Винченко засмеялся, вспомнив, как оглядывался, бросая этот гривенник. Он поправил грелку, выпил еще стакан чаю и продолжал писать:
«А позавчера на 20 кабельтовых приблизился крейсер «Чикаго». Семафор с крейсера на русском языке: «Для старшего офицера на борту от контр-адмирала Митис Невеа. Рады встрече с вами. Желаем успеха. Счастливого пути». Мы ответили по-английски. «Чикаго» перешел на правый траверз, затем, под кормой, на левый, все чего-то высматривал. Маневрировал, правда, осмотрительно, предваряя свои действия флажными сигналами…»
Винченко откинулся на стуле, обдумывая странные маневры натовских кораблей. Решил, что в этом походе и в других, если в другие пустит почка, надо учиться принимать подобные «странности» за естественное проявление лицемерной агрессивности НАТО.

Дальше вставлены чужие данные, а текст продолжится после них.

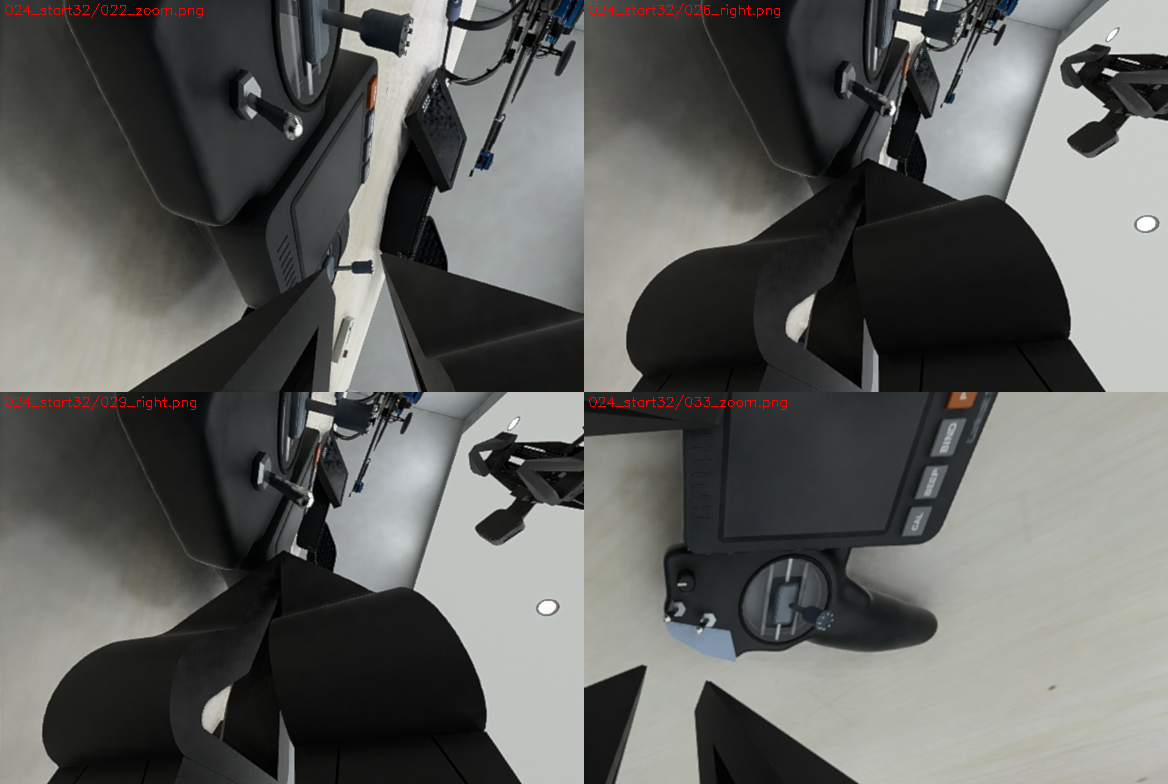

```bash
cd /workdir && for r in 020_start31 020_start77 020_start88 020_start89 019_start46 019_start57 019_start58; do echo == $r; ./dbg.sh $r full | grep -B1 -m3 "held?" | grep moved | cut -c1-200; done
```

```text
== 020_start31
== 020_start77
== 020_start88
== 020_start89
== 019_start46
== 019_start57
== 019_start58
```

«Лицемерной агрессивности», – повторил он про себя необычное словосочетание. Агрессивность ведь всегда была прямолинейной. Всегда ли? Агрессивность всегда была наглой – это точно. Наглость агрессора взбадривает себя, подавляет страх возможной расплаты. Наглость ему необходима как допинг, как жулику нужно спиртное, чтобы, оглушив себя, идти на темпов дело… А что же такое «лицемерная агрессивность»? Это, должно быть, от былой аристократичности, попытка сохранить лицо джентльмена.
Кадровый военный, Винченко многое знал об этом агрессивном спруте, раскинувшем щупальца по всем континентам и океанам. У него много адресов, но главный – штат Вирджиния, почтовый индекс 20301, министерство обороны… Обороны!.. Опять лицемерие! Эта «обороняющаяся» организация имеет глобальную сеть военных баз, которая охватывает 32 страны мира, где размещено 1500 военных объектов, из них 336 – крупные базы.
Голова спрута – самое большое служебное здание мира, пятигранник, с каждым годом все больше врастающий в болотистый берег реки Потомак, как говорят сами американцы, под тяжестью поглощаемого им золота, под тяжестью преступлений. За послевоенные годы США 215 раз использовали свои вооруженные силы в агрессивных целях, а в 33 случаях были на грани применения ядерного оружия. Пентагон – это 27 километров одних только коридоров, 25 тысяч служащих. Пентагон – свыше двух миллионов солдат и офицеров. В условиях полной безопасности границ это более чем многовато для мирного времени. Объяснение может быть одно: вооруженные силы США нацелены на военную экспансию, на агрессию…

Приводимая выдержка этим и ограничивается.